Reading Rep is celebrating its tenth anniversary of its formation and a second season in its new venue with some bold and original adaptations of familiar stories. After the glorious success of a one-woman version of Jekyll and Hyde with the incredible Audrey Brisson and an intriguing resetting of Christmas Carol in the Huntley and Palmer Reading Biscuit factory comes a modern adaptation of Hedda Gabler set somewhere near London. This risk-taking approach to theatre combined with a £10 ticket price for those under 30 appears to be engaging the local communities and bringing a younger excitable audience into the venue which is to be celebrated and applauded.
The original Henrik Ibsen’s Hedda Gabler was written in 1891 around a woman trapped in a marriage and a house that she does not want and has been considered by many as one of the great dramatic female roles in theatre. When I saw Sheridan Smith play the role at Old Vic in 2012, she beautifully captured the tragic consequences of her manipulative behaviour in a grand period house. This new production at the Reading Rep intimate venue is written by Harriet Madeley and seeks to reinvent the story in a modern setting with the two rival academic authors competing for publication as well as the attention of Hedda now given a modern twist by changing the gender of Eilert Lovburg, her former lover to Isla. The rest follows with the three women, Isla, Thea and Hedda secretly attracted to each other, seemingly without the men, George, her husband, and Brack, now a publishing agent being fully aware. Curiously the effect is that rather than feeling Hedda is trapped in a six-week-old marriage, she seems manipulative and in control of her actions and one wonders why she simply does not leave her husband whose mind is clearly on his work. Indeed, the characters have become one-dimensional and their jumps in behaviours seem unrealistic and unbelievable.
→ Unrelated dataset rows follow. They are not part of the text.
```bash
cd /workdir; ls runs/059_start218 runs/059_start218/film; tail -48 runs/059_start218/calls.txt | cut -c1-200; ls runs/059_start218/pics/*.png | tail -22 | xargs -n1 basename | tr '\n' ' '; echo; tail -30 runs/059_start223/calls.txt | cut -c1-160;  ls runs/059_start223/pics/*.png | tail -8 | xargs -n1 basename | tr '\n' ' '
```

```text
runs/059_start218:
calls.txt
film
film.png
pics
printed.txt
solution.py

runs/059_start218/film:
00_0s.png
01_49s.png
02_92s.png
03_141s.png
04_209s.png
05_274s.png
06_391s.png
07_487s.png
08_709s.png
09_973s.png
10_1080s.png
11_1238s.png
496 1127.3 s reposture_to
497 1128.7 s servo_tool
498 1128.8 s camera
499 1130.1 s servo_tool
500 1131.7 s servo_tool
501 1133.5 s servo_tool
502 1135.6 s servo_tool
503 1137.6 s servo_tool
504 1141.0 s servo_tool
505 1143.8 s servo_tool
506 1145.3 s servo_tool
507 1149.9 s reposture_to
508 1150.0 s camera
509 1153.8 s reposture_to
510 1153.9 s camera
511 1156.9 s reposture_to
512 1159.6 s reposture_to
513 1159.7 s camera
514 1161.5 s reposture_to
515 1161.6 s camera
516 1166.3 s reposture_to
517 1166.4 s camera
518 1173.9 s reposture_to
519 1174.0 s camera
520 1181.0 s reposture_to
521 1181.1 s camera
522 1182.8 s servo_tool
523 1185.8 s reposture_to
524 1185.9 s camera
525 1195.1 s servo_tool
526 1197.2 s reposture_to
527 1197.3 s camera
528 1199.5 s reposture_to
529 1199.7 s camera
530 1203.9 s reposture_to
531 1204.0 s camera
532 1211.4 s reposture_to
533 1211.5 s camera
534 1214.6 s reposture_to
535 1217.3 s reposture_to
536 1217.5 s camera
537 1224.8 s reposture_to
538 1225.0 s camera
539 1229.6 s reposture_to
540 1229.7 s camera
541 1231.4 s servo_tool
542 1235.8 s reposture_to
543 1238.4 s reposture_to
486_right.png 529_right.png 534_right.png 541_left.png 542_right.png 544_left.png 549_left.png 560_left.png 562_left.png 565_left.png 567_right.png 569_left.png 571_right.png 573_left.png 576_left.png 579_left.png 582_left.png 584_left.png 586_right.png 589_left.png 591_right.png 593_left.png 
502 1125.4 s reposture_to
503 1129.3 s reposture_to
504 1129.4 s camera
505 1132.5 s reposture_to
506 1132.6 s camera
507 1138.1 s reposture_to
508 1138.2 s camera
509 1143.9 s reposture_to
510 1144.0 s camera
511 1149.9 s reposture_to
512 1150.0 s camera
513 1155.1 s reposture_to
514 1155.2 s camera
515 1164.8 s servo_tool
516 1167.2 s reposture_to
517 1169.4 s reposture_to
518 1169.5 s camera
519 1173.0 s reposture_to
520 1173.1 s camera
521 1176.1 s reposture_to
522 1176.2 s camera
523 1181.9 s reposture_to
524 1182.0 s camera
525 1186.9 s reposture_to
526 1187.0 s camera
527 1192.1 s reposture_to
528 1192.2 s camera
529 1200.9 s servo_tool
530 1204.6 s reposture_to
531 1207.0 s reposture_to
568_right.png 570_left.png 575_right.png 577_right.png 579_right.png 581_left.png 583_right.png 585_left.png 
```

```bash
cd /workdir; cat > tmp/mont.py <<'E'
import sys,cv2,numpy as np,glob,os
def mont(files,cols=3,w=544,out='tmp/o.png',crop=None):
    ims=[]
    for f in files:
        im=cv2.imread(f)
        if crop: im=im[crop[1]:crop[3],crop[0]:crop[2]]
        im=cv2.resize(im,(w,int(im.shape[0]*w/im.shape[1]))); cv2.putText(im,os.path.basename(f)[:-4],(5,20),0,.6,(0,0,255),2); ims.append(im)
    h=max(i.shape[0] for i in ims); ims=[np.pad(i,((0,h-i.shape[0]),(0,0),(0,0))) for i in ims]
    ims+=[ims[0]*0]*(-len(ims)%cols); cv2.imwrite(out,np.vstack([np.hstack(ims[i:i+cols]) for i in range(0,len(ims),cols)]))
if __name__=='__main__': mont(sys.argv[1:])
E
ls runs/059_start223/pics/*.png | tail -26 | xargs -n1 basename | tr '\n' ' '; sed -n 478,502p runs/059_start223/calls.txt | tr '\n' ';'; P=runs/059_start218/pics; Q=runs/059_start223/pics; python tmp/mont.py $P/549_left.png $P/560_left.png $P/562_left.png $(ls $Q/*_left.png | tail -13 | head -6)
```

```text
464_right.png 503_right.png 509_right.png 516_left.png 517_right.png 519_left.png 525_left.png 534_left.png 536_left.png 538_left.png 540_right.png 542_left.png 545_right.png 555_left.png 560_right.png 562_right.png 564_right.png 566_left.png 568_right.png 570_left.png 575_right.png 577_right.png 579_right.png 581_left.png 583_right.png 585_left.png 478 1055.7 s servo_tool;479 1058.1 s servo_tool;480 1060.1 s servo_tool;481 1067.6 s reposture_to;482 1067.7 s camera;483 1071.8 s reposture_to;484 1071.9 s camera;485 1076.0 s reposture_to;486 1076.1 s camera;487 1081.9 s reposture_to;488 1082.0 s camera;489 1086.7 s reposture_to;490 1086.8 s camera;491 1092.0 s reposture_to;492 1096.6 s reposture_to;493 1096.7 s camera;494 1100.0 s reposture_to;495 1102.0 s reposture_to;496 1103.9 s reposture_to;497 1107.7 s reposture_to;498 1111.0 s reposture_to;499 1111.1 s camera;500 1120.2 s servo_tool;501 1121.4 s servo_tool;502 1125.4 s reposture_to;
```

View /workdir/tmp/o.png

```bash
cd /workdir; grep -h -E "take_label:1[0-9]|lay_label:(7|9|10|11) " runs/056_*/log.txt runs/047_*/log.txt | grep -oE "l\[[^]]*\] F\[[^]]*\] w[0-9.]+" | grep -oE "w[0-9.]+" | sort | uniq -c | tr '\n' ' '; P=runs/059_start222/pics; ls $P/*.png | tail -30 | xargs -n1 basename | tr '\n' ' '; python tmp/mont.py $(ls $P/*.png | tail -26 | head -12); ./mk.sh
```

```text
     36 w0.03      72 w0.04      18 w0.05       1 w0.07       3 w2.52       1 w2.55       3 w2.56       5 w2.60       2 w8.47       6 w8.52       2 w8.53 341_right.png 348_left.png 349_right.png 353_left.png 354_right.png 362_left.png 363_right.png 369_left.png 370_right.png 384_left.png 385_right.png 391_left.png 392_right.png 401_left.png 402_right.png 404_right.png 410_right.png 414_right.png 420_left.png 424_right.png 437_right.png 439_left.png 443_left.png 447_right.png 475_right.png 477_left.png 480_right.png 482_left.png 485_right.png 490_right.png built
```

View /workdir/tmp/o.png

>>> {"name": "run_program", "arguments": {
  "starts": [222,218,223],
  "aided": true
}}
It is not helped by the curious setting, designed by Amy Watts, in which the dilapidated old house is depicted with walls made of discoloured plastic sheets around a living room with a ludicrous fire pit in the centre of the room. As a result, the cast are called upon to step in and out of the pit throughout or carefully walk around its edges. Perhaps there was some symbolic meaning to when they stood in the pit, sat on the edge, or stepped up to floor level but I missed it, and it proved a massive distraction. Is Hedda meant to be drawing people into the destructive power of the flames? Equally, Director Annie Kershaw's decision to stage three intimate interviews on the forestage using hand microphones adds to the lack of realism as if the conversations are imagined or are flashbacks and lessens the dramatic impact despite the revelations. Another of Ibsen’s characters, Aunt Julie, is seen only in silhouette through the plastic while speaking through her smartphone to George which proves a rather dull dramatic device. Some of the audience clearly saw this differently as there was the occasional loud hysterical laughter in reaction to some of this which had the effect of dissipating any tension in the relationships on stage.
The cast of five has to work very hard to create any dramatic tension in this setting and only occasionally do the characters connect in a way that seems believable and reveals insight into their feelings. Anna Popplewell makes her stage debut as Hedda Gabler and conveys the boredom she feels near her husband and displays cruel bitchy and unpleasant manipulative thoughts but never reveals any passion or desire towards any of the other characters. Jessica Temple as Isla fares better and conveys her struggle to control her alcoholism, her self-doubt, and her hidden passions well although does seem too ready to be influenced by Hedda. Mark Desebrock as George, Ryan Gerald as the controlling Brack and Natalie Perera as Thea are called on to reveal awkward tension in their relationships but suffer from the staging and lack of realism.
The programme highlights the creative team's desire to show LGBTQIA+ people as glorious beings and to explain Hedda’s dissatisfaction with her heterosexual marriage. It presents George as an obsessive researcher and author who is more interested in his next manuscript than his wife and Brack as a manipulative and controlling force, but this fails to make us see Hedda as a victim or explain why this should cause Isla to behave as she does. Both Hedda and Isla seem to be intelligent and strong people which makes their fate seems so out of place.
Reading Rep is an exciting adventurous company which on limited budgets is attracting well-experienced performers and pushing the boundaries of traditional theatre and traditional theatre audiences in bold and innovative programming. There is a post-show talk on this latest production on 9th March which might offer some insight into this adaptation. Critical to its ongoing success is attracting sufficient audiences from both the new demographics and traditional theatregoers and part of that is for both groups to understand that what is exciting about live theatre is being challenged, amused and engaged in equal measure. We have to accept that you don’t always respond to every new innovation in the same way, but we should celebrate the adventurous programming, the work and risk-taking of performers and creatives and enjoy the experience of discovering live theatre and their efforts.